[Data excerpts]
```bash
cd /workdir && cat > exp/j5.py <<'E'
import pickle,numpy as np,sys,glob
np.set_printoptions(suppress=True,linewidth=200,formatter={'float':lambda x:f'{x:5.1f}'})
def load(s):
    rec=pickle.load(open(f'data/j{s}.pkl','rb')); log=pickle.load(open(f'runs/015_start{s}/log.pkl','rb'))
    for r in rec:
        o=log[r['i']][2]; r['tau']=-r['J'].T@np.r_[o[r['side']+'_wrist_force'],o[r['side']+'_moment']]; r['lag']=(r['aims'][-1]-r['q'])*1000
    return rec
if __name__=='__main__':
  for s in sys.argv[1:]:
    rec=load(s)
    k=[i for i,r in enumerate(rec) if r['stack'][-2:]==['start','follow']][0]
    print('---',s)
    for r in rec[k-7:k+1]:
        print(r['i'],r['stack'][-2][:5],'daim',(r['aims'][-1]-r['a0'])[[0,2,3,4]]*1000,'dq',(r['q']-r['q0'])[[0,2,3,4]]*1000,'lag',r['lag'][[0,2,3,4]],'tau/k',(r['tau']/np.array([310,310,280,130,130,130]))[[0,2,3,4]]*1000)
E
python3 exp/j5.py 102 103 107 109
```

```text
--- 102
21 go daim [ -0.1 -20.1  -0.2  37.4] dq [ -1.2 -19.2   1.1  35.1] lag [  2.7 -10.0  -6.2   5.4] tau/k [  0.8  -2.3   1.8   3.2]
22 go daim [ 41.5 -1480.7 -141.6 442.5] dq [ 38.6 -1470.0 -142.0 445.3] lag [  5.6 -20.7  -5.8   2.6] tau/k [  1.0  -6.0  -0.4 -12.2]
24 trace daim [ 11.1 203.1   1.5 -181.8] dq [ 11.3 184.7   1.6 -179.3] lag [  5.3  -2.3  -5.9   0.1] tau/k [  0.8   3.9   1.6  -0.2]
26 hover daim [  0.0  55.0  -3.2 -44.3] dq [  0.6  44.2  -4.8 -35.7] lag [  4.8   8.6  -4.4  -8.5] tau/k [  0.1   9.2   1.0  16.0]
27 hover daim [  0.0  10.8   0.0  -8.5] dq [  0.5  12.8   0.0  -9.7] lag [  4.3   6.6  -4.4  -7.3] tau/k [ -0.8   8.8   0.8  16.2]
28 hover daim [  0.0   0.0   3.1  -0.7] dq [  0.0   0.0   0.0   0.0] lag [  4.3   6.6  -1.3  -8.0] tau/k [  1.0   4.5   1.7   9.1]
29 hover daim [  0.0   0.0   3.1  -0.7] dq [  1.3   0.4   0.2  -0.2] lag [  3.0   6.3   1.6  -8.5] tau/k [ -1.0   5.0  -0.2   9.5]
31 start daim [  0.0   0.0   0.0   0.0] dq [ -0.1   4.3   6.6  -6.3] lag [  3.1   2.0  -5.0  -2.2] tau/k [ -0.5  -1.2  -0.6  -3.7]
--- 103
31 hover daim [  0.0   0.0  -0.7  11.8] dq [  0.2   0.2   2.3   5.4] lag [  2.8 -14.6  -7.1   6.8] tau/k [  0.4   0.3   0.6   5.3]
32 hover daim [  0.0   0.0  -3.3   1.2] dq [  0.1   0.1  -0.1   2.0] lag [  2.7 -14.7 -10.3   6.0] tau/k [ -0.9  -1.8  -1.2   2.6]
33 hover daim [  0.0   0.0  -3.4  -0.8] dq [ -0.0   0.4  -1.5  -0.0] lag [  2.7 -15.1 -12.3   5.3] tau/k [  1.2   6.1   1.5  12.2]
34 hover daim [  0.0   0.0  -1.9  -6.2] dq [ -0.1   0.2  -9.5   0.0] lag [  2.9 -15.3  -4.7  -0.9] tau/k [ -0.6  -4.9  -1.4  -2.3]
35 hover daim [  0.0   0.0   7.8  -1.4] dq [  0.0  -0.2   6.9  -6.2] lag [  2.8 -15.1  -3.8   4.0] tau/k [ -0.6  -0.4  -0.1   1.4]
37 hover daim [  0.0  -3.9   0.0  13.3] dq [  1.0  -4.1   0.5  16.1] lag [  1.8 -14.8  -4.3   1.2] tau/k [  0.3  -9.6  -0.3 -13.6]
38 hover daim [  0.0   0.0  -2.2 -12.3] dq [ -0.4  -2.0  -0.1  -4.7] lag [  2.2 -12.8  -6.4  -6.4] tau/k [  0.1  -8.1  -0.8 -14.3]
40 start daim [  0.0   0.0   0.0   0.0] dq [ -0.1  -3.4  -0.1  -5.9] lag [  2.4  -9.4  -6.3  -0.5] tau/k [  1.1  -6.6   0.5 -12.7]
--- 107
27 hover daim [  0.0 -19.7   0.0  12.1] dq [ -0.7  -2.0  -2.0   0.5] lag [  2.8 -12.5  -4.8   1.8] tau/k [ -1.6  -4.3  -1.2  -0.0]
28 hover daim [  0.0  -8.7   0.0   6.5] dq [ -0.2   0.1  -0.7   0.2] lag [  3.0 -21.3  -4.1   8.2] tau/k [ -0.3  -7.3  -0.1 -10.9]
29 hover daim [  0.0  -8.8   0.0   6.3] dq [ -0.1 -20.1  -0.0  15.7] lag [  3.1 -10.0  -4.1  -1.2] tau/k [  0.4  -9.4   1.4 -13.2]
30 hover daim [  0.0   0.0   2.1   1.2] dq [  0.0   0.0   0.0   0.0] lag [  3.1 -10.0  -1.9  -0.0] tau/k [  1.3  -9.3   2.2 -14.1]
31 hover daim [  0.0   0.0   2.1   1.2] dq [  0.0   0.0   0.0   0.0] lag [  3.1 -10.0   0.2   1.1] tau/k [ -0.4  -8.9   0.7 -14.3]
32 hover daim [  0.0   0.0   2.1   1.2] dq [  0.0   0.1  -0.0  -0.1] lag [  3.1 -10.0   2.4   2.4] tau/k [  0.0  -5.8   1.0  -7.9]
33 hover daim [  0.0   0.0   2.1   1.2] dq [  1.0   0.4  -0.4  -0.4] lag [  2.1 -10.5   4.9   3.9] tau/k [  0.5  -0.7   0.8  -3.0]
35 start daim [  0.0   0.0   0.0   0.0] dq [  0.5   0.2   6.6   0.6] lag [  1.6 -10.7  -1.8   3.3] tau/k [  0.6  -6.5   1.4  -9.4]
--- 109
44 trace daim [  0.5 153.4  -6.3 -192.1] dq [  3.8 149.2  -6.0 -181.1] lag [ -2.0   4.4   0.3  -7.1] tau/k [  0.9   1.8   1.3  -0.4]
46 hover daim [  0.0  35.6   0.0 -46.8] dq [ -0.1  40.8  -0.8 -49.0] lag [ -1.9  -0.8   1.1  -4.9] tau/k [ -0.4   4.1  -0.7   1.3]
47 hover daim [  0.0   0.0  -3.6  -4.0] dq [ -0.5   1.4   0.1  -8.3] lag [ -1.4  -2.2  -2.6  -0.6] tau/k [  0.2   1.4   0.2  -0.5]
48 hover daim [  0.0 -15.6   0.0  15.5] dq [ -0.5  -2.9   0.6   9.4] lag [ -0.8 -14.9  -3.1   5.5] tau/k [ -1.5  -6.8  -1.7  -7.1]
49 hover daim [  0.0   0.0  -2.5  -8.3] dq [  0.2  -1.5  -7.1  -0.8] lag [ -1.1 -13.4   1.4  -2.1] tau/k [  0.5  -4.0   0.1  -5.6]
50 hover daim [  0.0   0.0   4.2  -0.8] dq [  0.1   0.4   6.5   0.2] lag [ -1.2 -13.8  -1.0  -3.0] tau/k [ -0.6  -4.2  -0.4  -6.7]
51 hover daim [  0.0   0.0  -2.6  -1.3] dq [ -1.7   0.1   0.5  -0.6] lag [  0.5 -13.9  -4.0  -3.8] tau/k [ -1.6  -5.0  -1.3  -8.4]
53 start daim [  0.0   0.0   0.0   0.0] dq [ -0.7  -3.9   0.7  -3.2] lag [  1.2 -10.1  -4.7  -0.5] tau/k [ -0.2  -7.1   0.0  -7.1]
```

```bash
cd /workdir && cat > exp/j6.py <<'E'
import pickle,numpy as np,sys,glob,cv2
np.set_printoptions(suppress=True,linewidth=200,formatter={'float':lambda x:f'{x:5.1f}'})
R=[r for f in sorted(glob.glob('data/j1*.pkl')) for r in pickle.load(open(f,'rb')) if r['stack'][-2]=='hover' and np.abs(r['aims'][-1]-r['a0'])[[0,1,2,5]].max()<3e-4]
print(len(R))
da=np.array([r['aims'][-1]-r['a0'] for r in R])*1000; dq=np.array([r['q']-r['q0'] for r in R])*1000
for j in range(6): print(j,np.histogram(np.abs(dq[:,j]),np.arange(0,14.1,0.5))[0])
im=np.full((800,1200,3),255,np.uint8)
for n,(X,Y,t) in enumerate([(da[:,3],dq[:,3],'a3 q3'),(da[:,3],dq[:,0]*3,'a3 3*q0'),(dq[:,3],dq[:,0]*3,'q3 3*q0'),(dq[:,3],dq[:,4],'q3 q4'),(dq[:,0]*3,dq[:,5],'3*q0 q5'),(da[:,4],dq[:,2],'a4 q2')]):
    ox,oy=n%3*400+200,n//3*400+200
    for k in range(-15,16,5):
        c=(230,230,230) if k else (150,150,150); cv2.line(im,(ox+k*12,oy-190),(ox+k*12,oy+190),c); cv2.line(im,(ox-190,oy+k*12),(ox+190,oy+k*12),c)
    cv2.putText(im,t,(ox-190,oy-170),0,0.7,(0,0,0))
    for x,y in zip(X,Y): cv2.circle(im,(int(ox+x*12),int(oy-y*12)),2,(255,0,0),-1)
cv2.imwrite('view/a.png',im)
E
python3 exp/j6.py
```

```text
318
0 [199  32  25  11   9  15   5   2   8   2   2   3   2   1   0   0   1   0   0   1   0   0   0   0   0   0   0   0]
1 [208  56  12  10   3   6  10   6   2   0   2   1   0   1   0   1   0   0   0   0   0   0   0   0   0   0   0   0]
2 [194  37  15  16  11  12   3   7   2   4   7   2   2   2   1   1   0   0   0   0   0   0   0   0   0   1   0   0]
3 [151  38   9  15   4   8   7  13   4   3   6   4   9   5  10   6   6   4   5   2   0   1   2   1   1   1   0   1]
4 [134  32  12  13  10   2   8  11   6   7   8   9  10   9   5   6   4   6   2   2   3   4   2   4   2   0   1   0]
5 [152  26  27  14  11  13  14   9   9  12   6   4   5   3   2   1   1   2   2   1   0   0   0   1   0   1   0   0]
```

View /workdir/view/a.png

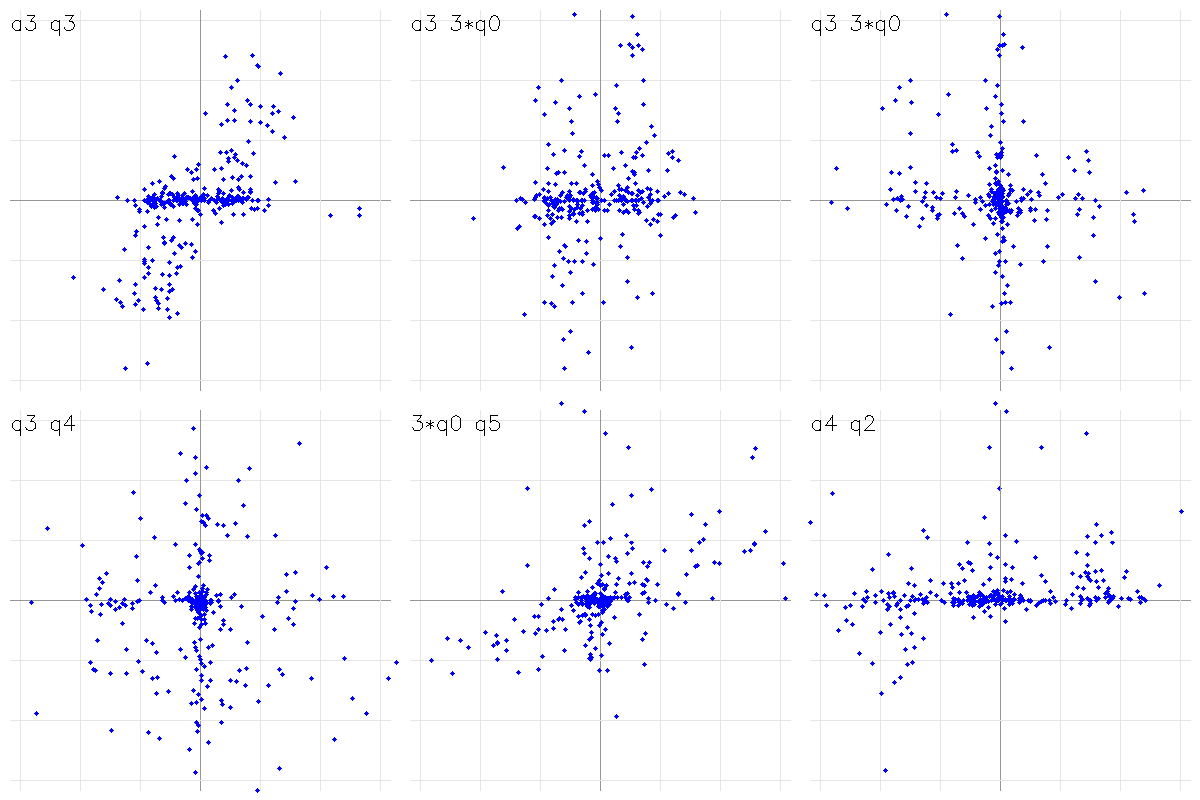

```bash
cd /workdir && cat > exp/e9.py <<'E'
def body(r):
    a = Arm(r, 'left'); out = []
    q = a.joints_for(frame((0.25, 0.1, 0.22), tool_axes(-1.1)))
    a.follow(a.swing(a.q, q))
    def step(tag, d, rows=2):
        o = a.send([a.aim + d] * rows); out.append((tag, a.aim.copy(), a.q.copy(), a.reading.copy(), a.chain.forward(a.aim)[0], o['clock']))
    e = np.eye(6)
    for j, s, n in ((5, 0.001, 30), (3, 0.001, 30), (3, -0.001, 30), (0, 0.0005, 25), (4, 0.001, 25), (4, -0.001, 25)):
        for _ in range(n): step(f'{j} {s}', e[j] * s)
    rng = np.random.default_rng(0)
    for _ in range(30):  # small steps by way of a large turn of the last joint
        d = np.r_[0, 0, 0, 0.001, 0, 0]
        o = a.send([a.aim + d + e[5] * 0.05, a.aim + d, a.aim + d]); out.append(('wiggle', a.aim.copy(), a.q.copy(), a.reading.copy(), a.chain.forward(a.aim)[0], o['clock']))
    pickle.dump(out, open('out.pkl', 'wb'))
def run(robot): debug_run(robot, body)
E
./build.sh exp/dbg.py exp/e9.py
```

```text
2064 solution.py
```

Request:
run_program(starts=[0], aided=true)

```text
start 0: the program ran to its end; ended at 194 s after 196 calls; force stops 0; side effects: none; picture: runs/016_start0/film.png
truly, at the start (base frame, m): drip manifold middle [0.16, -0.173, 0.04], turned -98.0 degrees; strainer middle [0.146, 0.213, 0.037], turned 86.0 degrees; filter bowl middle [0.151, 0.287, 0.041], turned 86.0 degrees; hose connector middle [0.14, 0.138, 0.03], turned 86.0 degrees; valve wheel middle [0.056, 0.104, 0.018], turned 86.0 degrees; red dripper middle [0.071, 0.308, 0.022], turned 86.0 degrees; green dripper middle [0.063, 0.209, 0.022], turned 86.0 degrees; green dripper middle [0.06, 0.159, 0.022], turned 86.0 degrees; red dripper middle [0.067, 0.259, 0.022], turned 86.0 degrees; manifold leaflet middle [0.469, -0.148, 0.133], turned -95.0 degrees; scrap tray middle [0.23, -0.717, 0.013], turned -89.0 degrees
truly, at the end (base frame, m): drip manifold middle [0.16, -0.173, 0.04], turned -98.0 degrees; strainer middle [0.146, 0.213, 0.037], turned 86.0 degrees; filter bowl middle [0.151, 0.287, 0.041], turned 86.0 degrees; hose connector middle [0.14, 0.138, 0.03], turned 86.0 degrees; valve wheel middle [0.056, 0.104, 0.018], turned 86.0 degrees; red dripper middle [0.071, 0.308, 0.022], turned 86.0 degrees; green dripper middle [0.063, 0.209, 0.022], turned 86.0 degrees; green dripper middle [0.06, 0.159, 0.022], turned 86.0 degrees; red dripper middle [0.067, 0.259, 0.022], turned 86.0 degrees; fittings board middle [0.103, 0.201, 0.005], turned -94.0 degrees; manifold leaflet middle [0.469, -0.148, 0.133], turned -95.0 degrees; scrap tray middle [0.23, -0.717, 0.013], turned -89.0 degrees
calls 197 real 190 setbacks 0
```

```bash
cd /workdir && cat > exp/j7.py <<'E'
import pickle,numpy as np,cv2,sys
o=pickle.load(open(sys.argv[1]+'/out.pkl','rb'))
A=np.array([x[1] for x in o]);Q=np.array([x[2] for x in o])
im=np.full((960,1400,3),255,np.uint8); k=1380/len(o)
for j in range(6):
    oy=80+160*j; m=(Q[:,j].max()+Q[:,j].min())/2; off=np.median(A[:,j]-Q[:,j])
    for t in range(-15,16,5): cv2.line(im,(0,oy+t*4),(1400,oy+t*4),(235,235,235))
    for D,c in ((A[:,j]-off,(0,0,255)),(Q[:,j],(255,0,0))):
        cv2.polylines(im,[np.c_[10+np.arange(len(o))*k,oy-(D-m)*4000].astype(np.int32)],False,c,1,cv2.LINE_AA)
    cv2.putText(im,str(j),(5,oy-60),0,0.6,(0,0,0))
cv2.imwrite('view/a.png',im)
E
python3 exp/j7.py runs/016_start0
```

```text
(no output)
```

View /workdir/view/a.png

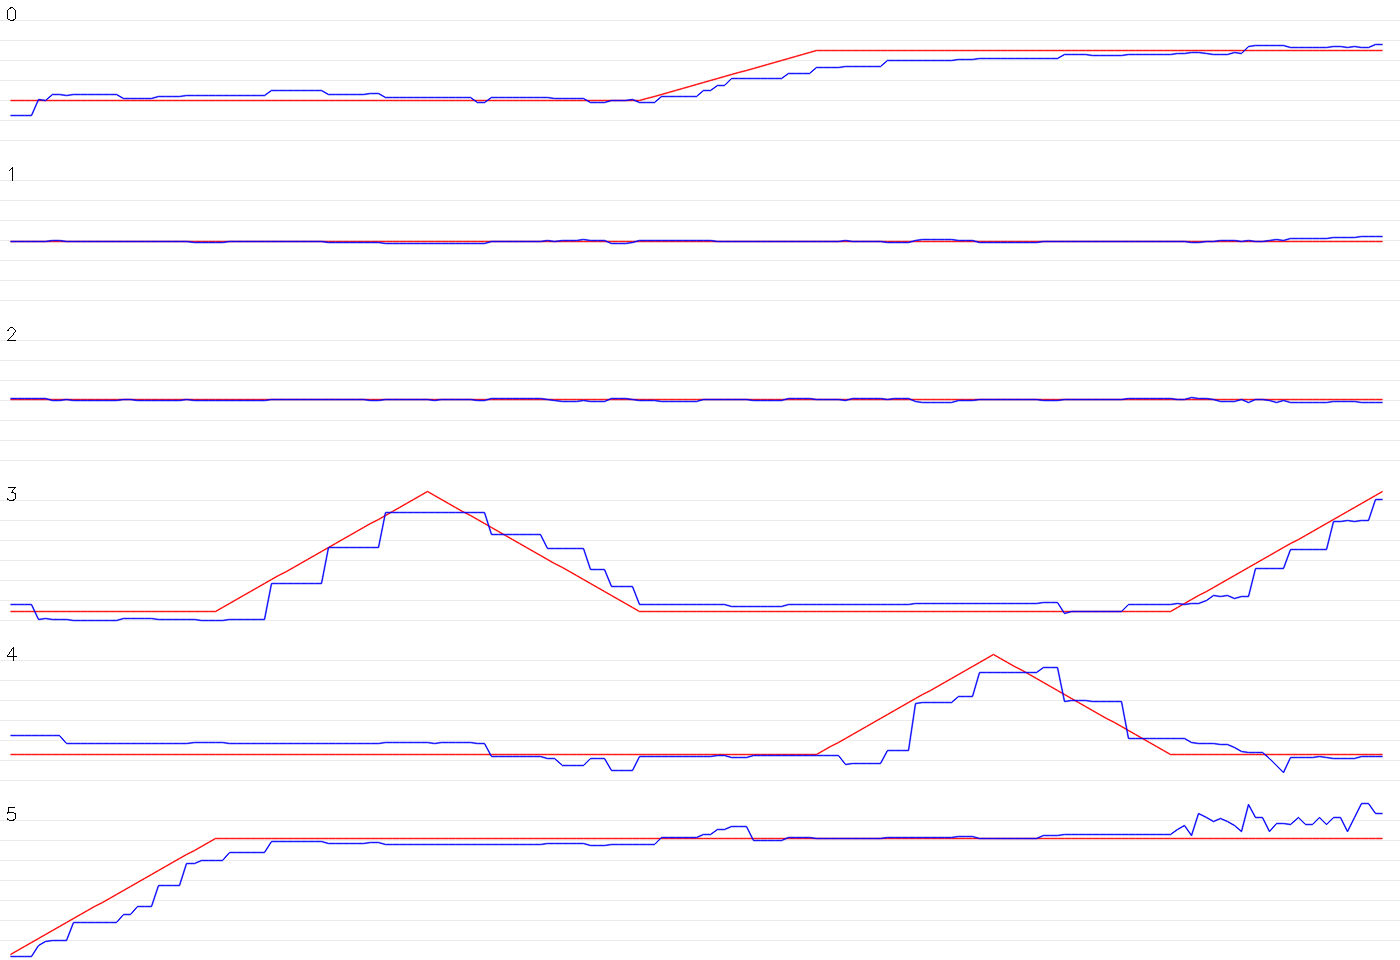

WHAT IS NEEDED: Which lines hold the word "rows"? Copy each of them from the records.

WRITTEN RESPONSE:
    def step(tag, d, rows=2):
        o = a.send([a.aim + d] * rows); out.append((tag, a.aim.copy(), a.q.copy(), a.reading.copy(), a.chain.forward(a.aim)[0], o['clock']))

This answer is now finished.